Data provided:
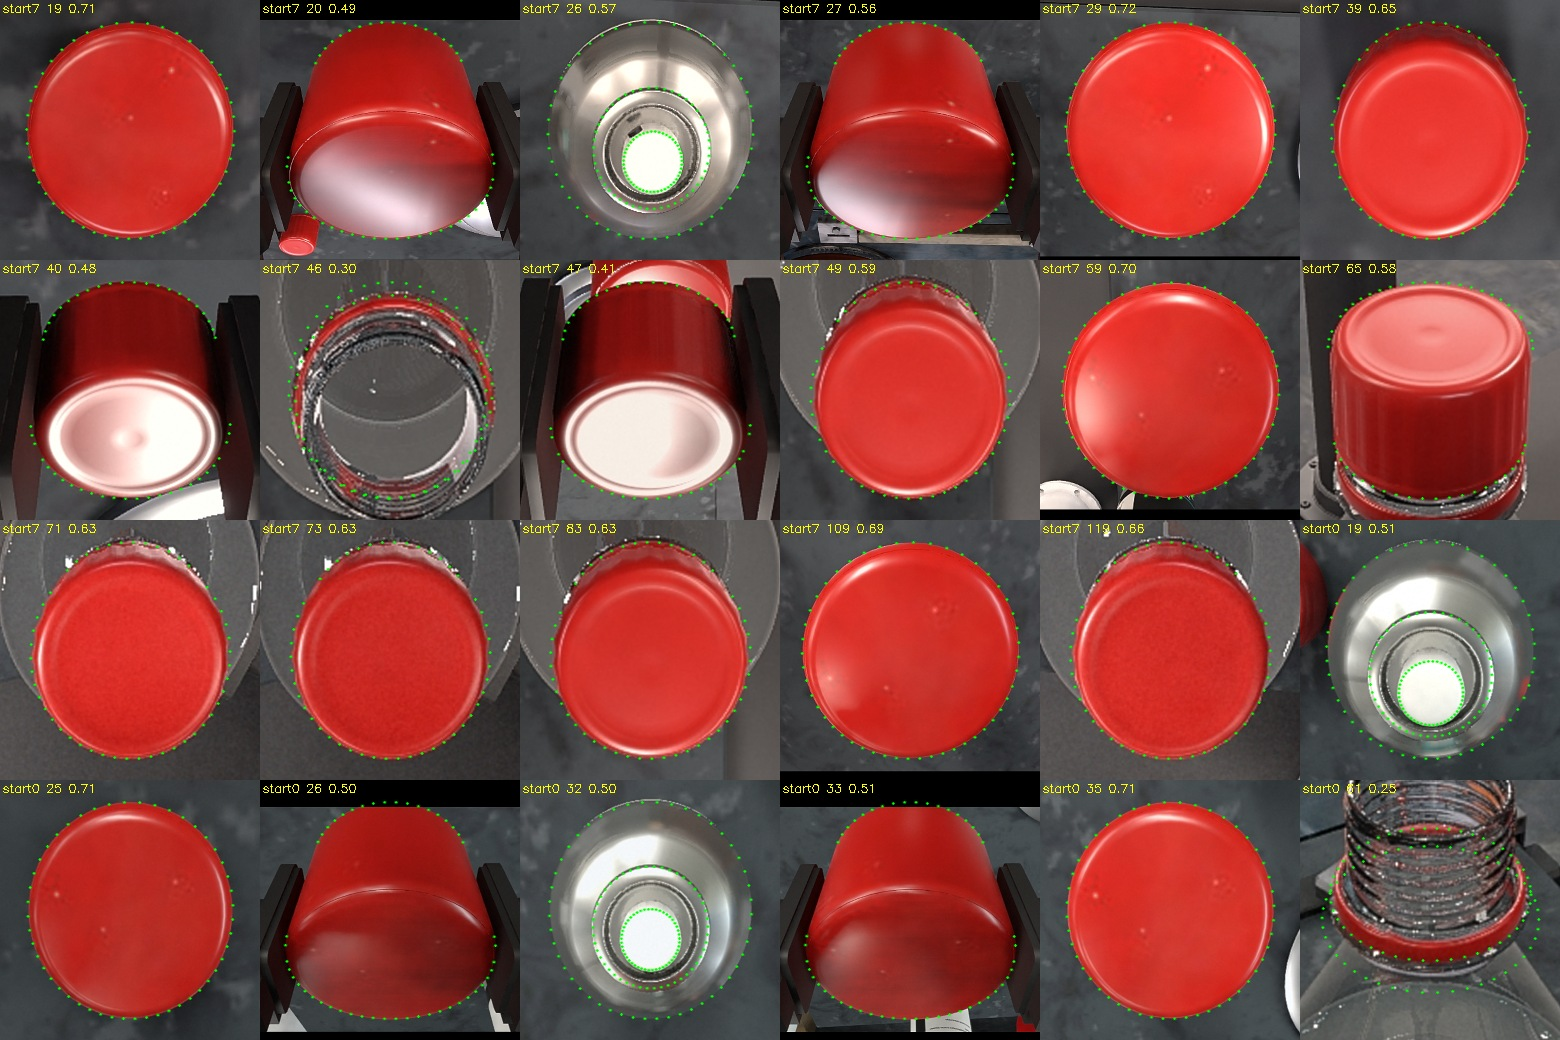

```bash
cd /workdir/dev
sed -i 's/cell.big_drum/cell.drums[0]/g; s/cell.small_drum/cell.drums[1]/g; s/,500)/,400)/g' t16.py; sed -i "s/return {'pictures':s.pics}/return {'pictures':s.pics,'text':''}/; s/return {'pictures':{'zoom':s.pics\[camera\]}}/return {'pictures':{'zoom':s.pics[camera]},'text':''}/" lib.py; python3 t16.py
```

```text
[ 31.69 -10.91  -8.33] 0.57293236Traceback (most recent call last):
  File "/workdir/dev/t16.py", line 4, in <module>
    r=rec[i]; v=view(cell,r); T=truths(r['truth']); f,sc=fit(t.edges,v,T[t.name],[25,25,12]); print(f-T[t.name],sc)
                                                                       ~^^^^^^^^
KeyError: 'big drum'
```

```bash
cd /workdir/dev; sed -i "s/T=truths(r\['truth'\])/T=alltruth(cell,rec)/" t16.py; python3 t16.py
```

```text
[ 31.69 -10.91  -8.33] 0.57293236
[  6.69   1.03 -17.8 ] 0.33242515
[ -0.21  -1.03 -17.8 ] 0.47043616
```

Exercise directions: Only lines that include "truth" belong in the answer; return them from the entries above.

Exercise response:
    r=rec[i]; v=view(cell,r); T=truths(r['truth']); f,sc=fit(t.edges,v,T[t.name],[25,25,12]); print(f-T[t.name],sc)
cd /workdir/dev; sed -i "s/T=truths(r\['truth'\])/T=alltruth(cell,rec)/" t16.py; python3 t16.py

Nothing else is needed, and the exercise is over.